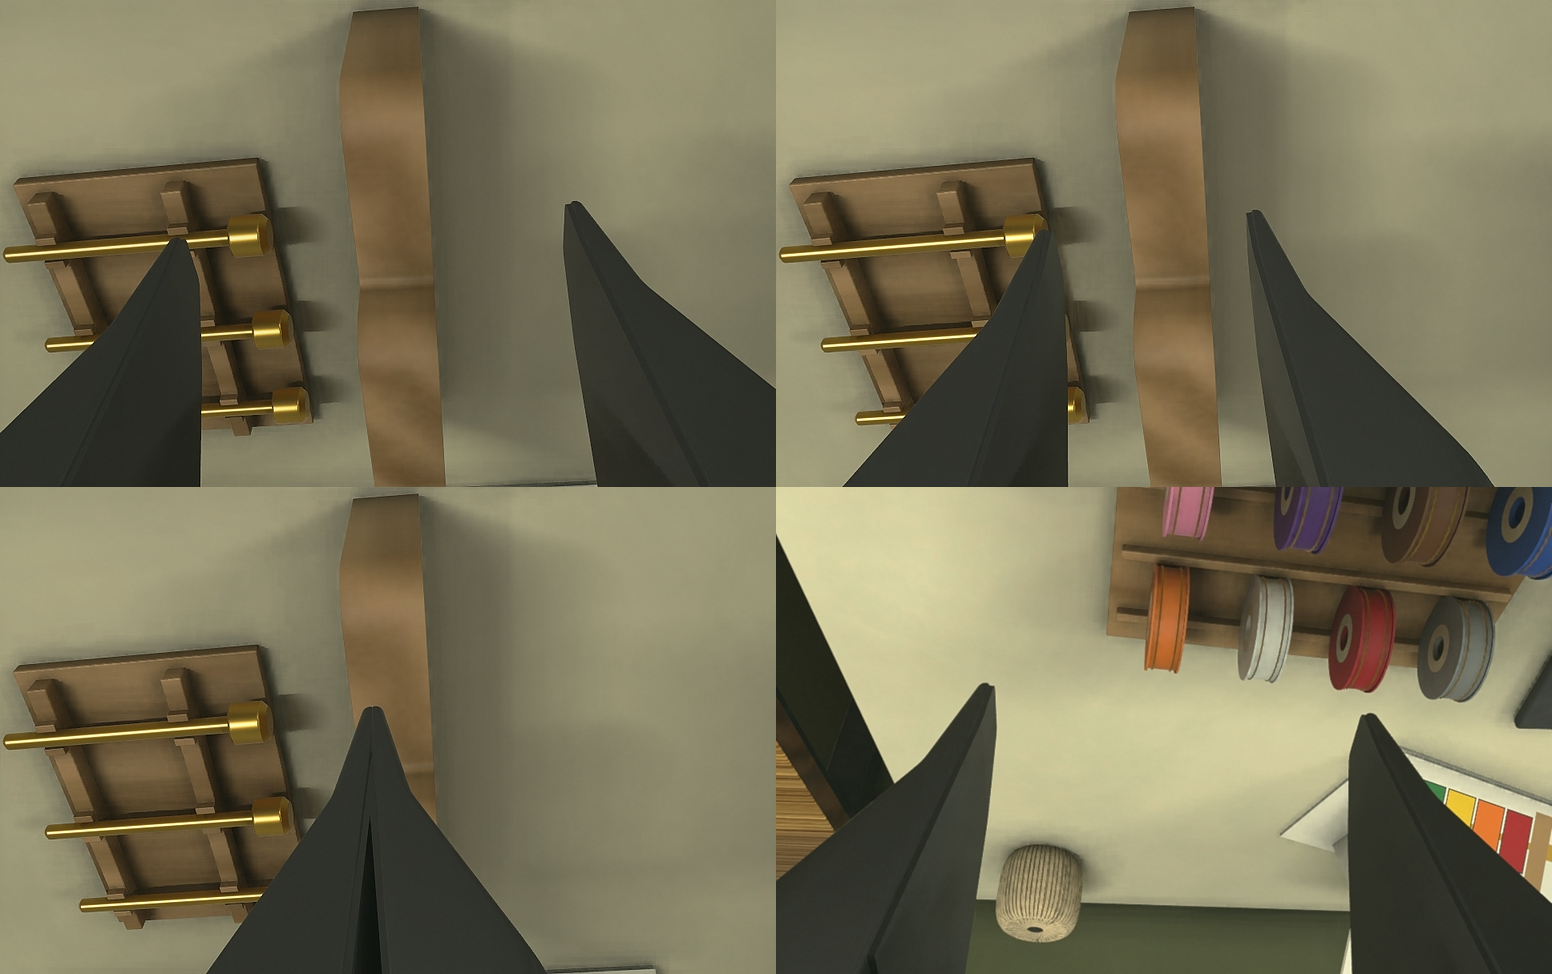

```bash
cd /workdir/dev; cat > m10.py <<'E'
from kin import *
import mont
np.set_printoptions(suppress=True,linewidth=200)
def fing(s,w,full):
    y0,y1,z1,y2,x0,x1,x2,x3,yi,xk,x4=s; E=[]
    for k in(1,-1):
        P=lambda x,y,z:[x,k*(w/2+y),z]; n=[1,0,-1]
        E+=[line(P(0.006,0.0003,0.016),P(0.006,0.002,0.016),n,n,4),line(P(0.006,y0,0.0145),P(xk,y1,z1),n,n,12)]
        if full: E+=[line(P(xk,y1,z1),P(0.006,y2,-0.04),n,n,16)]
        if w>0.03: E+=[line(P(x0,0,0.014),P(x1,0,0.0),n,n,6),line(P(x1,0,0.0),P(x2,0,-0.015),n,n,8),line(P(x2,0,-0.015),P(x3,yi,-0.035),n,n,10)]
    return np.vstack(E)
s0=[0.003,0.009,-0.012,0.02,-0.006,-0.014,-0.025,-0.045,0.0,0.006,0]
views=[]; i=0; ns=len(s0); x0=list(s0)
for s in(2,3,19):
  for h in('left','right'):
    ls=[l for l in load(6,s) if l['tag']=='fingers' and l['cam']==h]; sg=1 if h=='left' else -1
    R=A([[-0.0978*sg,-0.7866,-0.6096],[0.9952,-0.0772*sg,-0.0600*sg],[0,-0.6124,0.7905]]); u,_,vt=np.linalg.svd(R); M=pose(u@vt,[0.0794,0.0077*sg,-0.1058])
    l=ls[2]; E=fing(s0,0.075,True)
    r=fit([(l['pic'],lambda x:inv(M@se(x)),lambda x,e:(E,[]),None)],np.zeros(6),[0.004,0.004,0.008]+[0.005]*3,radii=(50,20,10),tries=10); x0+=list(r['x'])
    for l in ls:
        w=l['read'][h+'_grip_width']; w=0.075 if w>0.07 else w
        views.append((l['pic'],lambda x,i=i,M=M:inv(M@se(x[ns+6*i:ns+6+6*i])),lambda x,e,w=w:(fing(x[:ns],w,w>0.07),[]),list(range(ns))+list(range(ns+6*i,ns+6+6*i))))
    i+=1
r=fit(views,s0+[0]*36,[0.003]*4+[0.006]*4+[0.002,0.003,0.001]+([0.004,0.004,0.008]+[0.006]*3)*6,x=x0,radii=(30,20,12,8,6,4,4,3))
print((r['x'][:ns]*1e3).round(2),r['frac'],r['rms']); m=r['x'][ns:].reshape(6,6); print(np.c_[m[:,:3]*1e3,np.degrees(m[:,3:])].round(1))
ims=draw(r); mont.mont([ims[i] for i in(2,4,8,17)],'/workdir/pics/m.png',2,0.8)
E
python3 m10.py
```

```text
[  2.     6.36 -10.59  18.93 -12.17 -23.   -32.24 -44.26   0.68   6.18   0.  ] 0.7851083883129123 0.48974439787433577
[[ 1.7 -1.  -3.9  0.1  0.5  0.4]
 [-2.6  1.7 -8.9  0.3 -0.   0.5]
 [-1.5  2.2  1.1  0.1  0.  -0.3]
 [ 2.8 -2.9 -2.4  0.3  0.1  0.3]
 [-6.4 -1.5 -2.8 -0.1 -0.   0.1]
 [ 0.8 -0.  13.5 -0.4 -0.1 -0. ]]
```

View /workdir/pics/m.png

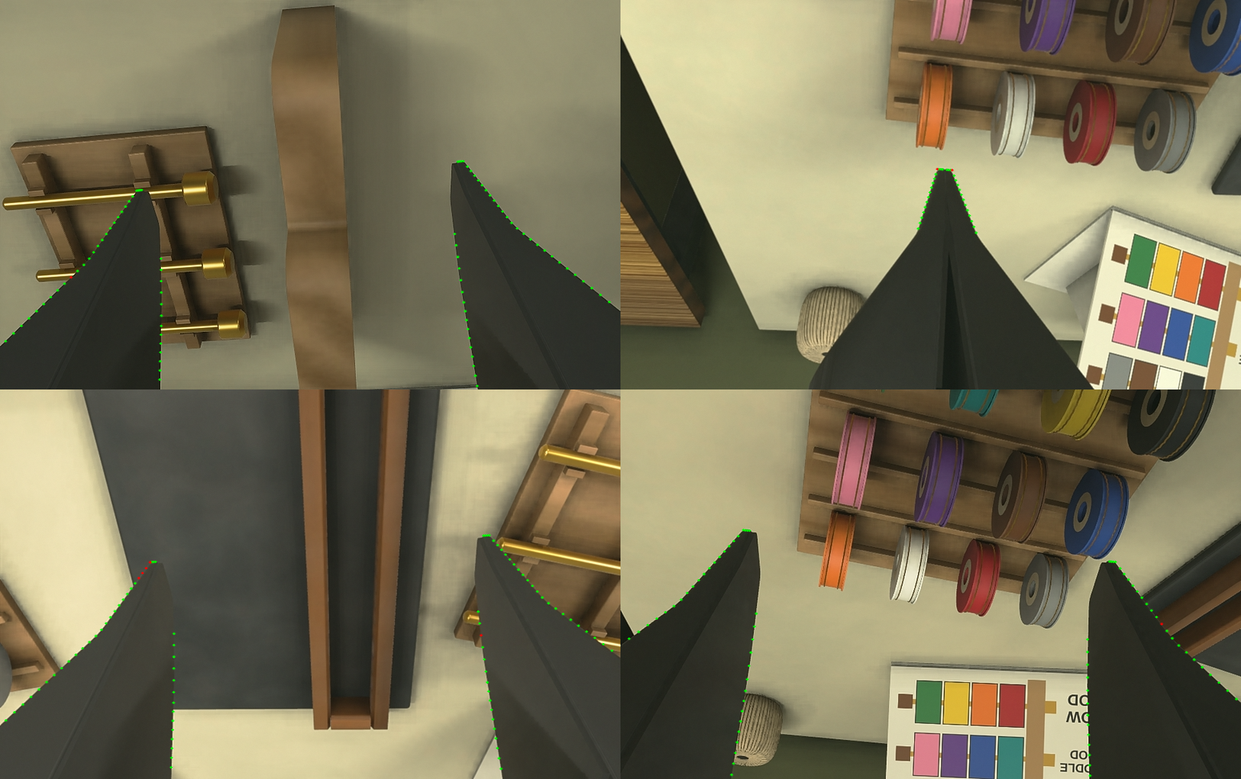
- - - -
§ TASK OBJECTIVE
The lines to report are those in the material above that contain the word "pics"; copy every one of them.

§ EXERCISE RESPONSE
ims=draw(r); mont.mont([ims[i] for i in(2,4,8,17)],'/workdir/pics/m.png',2,0.8)
View /workdir/pics/m.png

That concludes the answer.